Мы на мгновение встретились глазами, глядя на распростертое, изломанное тело Козимы, объединяя нашу двойную защиту и нашу объединенную ярость и жажду мести.
— Где ты был, когда это произошло? — спросил он, и это был не выговор, а просто любопытство.
— Я столкнулся с Ноэлем, — признался я. — Еще раз, я думаю, что он спланировал это совершенно правильно, чтобы я ушел, а она стала уязвимой. Хотя, — добавил
Торе поморщился, поднес руку Козимы к своему лицу, прижал ее к щеке и закрыл глаза.
— Это моя ошибка. Я позвал Данте для другого проекта, который нужно было сделать для нашей организации. Я не осознавал…

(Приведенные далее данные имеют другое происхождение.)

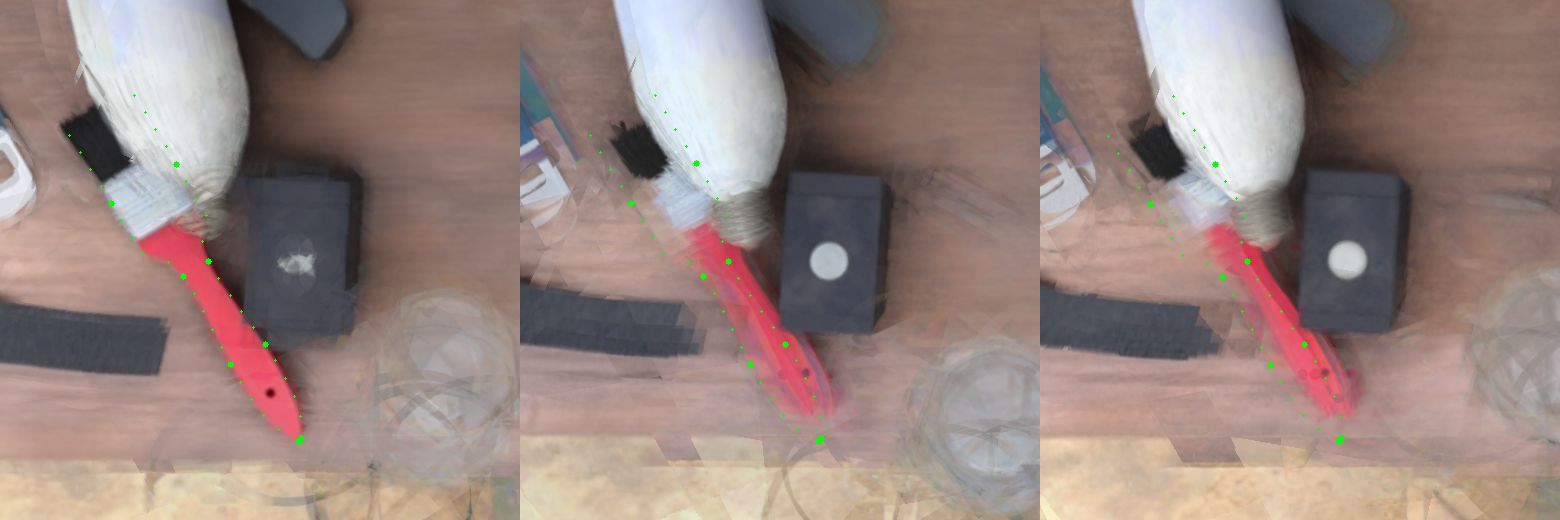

Я хотел спрятать гнев, который я испытывал по отношению к Данте, в булавке, дикий и бешеный, но я знал, точно так же, как я знал, что Козима была причиной моей жизни, что Данте никогда не допустит, чтобы ей причинили какой-либо вред, если бы он мог на это повлиять. Должно быть, у него была причина оставить ее, и я обязательно это быстро узнаю.
— Приказ выполнен, — сказал я Сальваторе, нуждаясь в его поддержке, на нашей стороне, больше, чем когда-либо. — Но Ноэль все еще заперт в Перл-Холле и может свободно совершать свои маневры. Я не хочу, чтобы Козима оставалась одна ни на мгновение, пока его не запрут в тюрьме, где ему, черт возьми, место.
Наши глаза встретились, в наших взглядах заключилась сделка.
— Bene, — согласился он. — Все, что тебе нужно. В самом деле, могу ли я предложить тебе позволить ей выздоравливать вместе со мной в моем доме на севере штата? Это очень конфиденциально и очень безопасно. Тебе не придется беспокоиться.
— Я не оставлю ее. — Это было настолько исключено, что я бы рассмеялся, если бы моя жена только что не вышла из комы, а мое сердце все еще не восстанавливалось.
Мужчина, который когда-то был моим дядей, а затем моим заклятым врагом, долго смотрел на меня, положив руку моей жены на лицо, как бы привязывая его.
— Я не предполагал, что ты это сделаешь. Добро пожаловать вам обоим в мой дом, Александр, если ты этого пожелаешь.
Я посмотрел на женщину в своих объятиях, на милый изгиб ее лица и на густые веера ресниц, лежащие на ее крутых щеках, и знал, что сделаю все, чтобы она была в безопасности и счастлива. Даже если это означало примирение с человеком, которого я ненавидел больше десяти лет.
— Отлично. Я буду там, но только тогда, когда я не буду выслеживать людей ди Карло, — сказал я ему.
В дверях появился Данте, измученный, но напряжённый собственной яростью.
— Охота для меня звучит идеально.
Козима
Я проснулась в одиночестве и сразу почувствовала, где нахожусь, хотя уже несколько недель боролась с потерей памяти и ужасными головными болями, которые лишили меня всех чувств. Я лежала животом на кровати, ноги и руки подбоченились над большим матрасом, слегка прикрытым белой льняной простыней. Я убрала копну волос с лица, подняла голову и посмотрела через французские двери на небольшой балкон моей спальни в доме моего отца в округе Ниагара. Небо было покрыто серыми замшевыми облаками, которые темнели и светились на горизонте, так что только прохладный, слабый свет просачивался сквозь него и окрашивал лесной пейзаж в водянистые зимние пастели.